La Exposition Internationale du Surréalisme fue vapuleada por la prensa de su época. Lo mejor que dijeron es que resultaba bastante divertida, aunque naíf. De ahí en adelante, las barbaridades que ustedes quieran poner. Decadente, sin talento, extranjerizante, vacua. Todos estos adjetivos se repetían aquí y allá. Y eso en los sitios donde se preocupaban de la muestra, porque la misma pasó de puntillas por buena parte de la sociedad de su época. En fin, que fue un (pequeño) fracaso. Porque epatar mola, pero si vendes cuadros mucho mejor, ¿no?
La exposición se movió después, con leves variaciones, a Ámsterdam y La Haya. Pero sacarla de su lugar de origen no hizo sino que perdiera parte de su profundo potencial simbólico. Algo parecido les acabó ocurriendo a los surrealistas. Estaba muy bien eso de escandalizar en los años treinta. Los maniquíes, las máscaras, los caracoles. Muy transgresor, sí. Pero en su tiempo. Diez años más tarde todo aquello parecían fanfarronadas de un adolescente malhumorado. Después de la Segunda Guerra Mundial el mundo de los surrealistas, el de los sueños y las pesadillas, se había difuminado. Perdidos los unos, reproducidas en fotografías las otras.
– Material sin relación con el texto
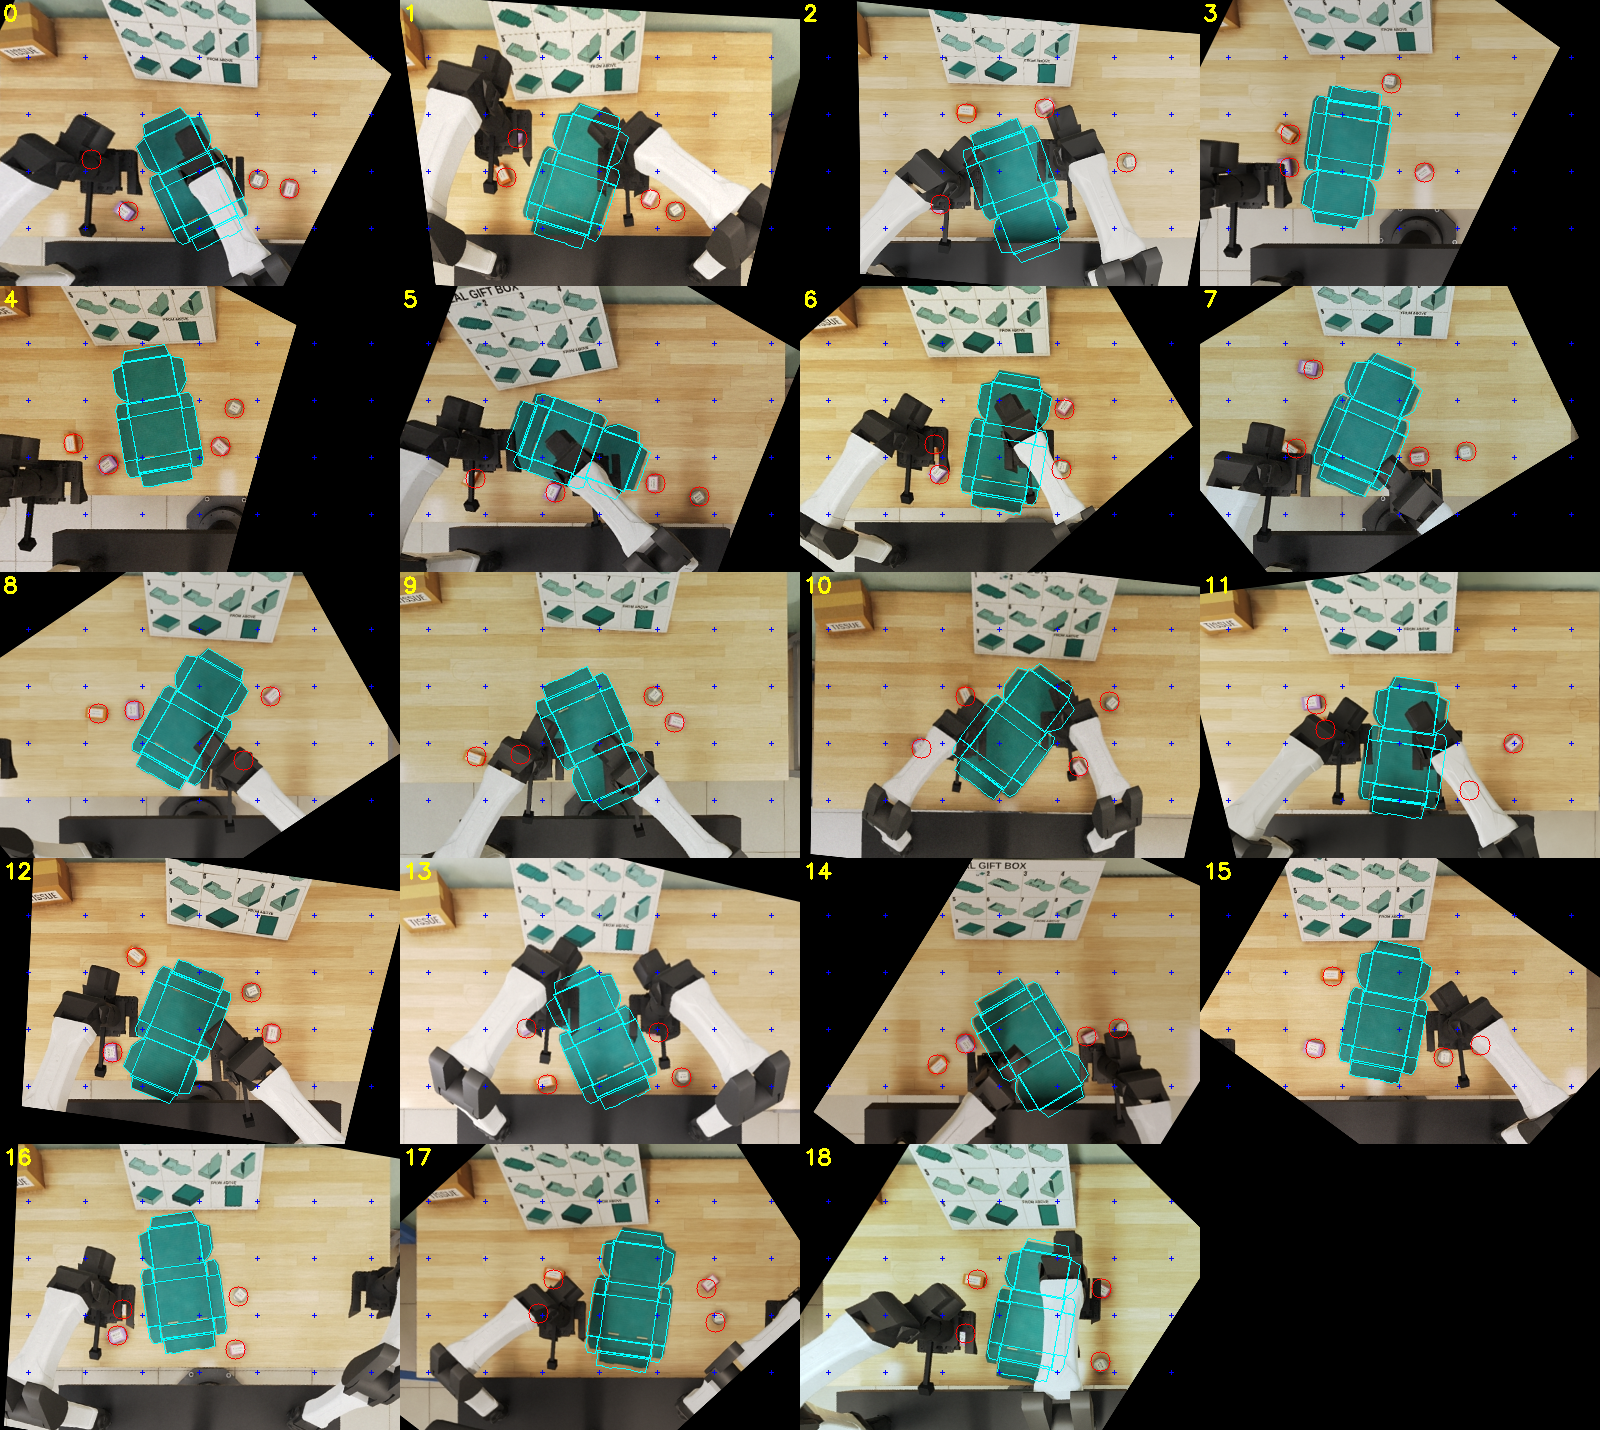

Tras Auschwitz resultaba inofensivo el intentar ofender a la sociedad con una taza recubierta de pelo. Algunos lo consideraban incluso inmoral. Por eso el surrealismo se quedó allí, en ese París de exposiciones y J´Attendrai. Hubo mas tarde otras muestras universales del movimiento (en 1947, por ejemplo) y Dalí continuó haciéndose rico con sus fantochadas, pero ya nada era igual. Algo se nos había roto por dentro. Quedaban solo recuerdos. Sensaciones.
Ninguna certeza.
Solo sensaciones.
La calidez húmeda de la gruta. Los caracoles reptando por el rostro de la burguesía. Maniquíes y piernas. Y risas, muchas risas.
Es inquietante ese epígrafe que comienza con… “Estamos en Paris. Año 1938…(y más adelante sigue con)… así que disfrutemos. Acompáñenos, lector…” Valiosa divulgación. Gracias.